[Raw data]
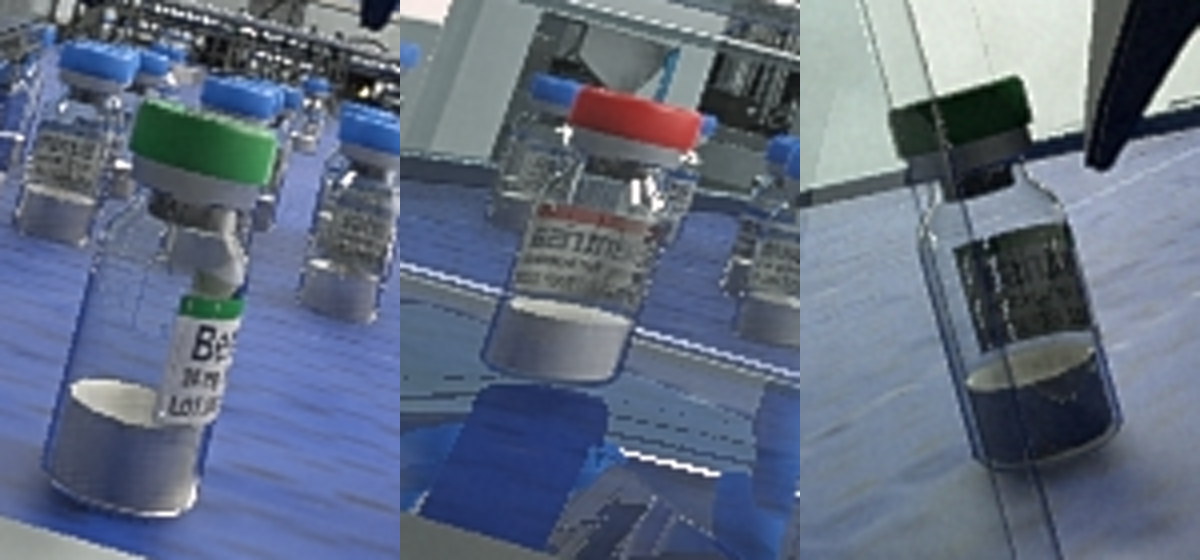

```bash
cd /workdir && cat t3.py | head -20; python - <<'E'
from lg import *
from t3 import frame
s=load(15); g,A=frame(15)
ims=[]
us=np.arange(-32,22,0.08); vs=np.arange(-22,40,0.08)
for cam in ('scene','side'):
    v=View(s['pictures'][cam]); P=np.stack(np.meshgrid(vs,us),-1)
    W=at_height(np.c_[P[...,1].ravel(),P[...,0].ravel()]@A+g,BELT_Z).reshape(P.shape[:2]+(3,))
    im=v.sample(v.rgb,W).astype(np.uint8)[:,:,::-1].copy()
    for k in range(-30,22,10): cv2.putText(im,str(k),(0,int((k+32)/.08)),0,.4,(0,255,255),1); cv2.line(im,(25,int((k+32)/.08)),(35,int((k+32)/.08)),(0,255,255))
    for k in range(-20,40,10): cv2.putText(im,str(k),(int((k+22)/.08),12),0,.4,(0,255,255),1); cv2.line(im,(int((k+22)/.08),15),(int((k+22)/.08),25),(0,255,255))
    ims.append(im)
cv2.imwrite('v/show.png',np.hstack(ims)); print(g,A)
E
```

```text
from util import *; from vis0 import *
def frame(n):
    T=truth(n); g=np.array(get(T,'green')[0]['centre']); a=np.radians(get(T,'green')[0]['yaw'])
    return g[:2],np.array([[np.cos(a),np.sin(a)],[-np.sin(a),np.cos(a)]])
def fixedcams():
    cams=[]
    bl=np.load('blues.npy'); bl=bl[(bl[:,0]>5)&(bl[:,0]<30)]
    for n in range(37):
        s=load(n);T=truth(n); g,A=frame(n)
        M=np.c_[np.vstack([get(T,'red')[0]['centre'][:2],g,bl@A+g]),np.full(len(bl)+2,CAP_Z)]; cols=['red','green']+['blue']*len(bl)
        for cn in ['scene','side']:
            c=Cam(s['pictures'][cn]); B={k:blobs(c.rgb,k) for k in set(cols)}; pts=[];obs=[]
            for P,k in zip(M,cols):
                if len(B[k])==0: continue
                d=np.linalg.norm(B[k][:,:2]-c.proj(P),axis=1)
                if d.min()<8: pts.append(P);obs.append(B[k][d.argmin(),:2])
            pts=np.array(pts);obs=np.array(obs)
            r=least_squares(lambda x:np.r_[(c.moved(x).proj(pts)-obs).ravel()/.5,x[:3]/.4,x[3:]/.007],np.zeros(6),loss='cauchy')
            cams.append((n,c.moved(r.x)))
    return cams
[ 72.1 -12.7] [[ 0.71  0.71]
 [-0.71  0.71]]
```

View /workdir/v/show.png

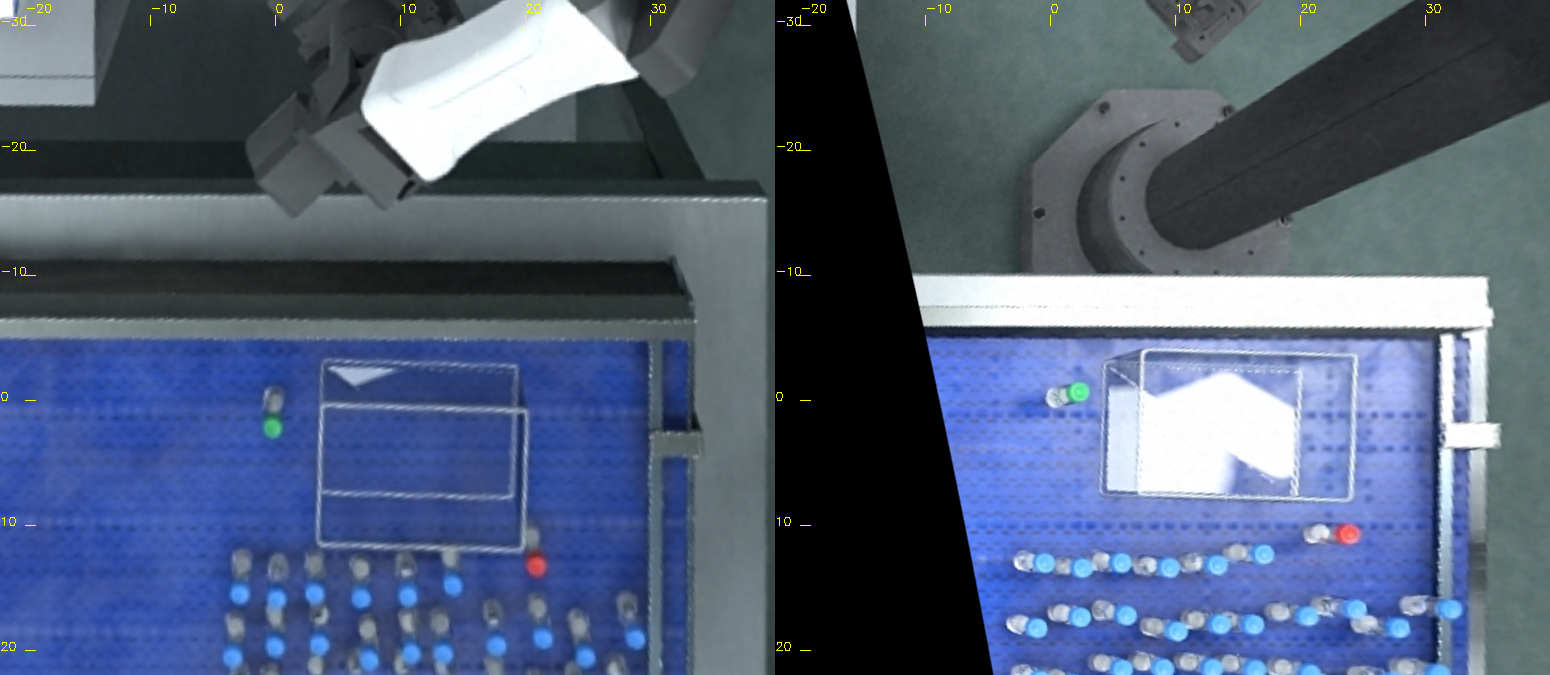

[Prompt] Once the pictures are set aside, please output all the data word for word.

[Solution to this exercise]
```bash
cd /workdir && cat t3.py | head -20; python - <<'E'
from lg import *
from t3 import frame
s=load(15); g,A=frame(15)
ims=[]
us=np.arange(-32,22,0.08); vs=np.arange(-22,40,0.08)
for cam in ('scene','side'):
    v=View(s['pictures'][cam]); P=np.stack(np.meshgrid(vs,us),-1)
    W=at_height(np.c_[P[...,1].ravel(),P[...,0].ravel()]@A+g,BELT_Z).reshape(P.shape[:2]+(3,))
    im=v.sample(v.rgb,W).astype(np.uint8)[:,:,::-1].copy()
    for k in range(-30,22,10): cv2.putText(im,str(k),(0,int((k+32)/.08)),0,.4,(0,255,255),1); cv2.line(im,(25,int((k+32)/.08)),(35,int((k+32)/.08)),(0,255,255))
    for k in range(-20,40,10): cv2.putText(im,str(k),(int((k+22)/.08),12),0,.4,(0,255,255),1); cv2.line(im,(int((k+22)/.08),15),(int((k+22)/.08),25),(0,255,255))
    ims.append(im)
cv2.imwrite('v/show.png',np.hstack(ims)); print(g,A)
E
```

```text
from util import *; from vis0 import *
def frame(n):
    T=truth(n); g=np.array(get(T,'green')[0]['centre']); a=np.radians(get(T,'green')[0]['yaw'])
    return g[:2],np.array([[np.cos(a),np.sin(a)],[-np.sin(a),np.cos(a)]])
def fixedcams():
    cams=[]
    bl=np.load('blues.npy'); bl=bl[(bl[:,0]>5)&(bl[:,0]<30)]
    for n in range(37):
        s=load(n);T=truth(n); g,A=frame(n)
        M=np.c_[np.vstack([get(T,'red')[0]['centre'][:2],g,bl@A+g]),np.full(len(bl)+2,CAP_Z)]; cols=['red','green']+['blue']*len(bl)
        for cn in ['scene','side']:
            c=Cam(s['pictures'][cn]); B={k:blobs(c.rgb,k) for k in set(cols)}; pts=[];obs=[]
            for P,k in zip(M,cols):
                if len(B[k])==0: continue
                d=np.linalg.norm(B[k][:,:2]-c.proj(P),axis=1)
                if d.min()<8: pts.append(P);obs.append(B[k][d.argmin(),:2])
            pts=np.array(pts);obs=np.array(obs)
            r=least_squares(lambda x:np.r_[(c.moved(x).proj(pts)-obs).ravel()/.5,x[:3]/.4,x[3:]/.007],np.zeros(6),loss='cauchy')
            cams.append((n,c.moved(r.x)))
    return cams
[ 72.1 -12.7] [[ 0.71  0.71]
 [-0.71  0.71]]
```

View /workdir/v/show.png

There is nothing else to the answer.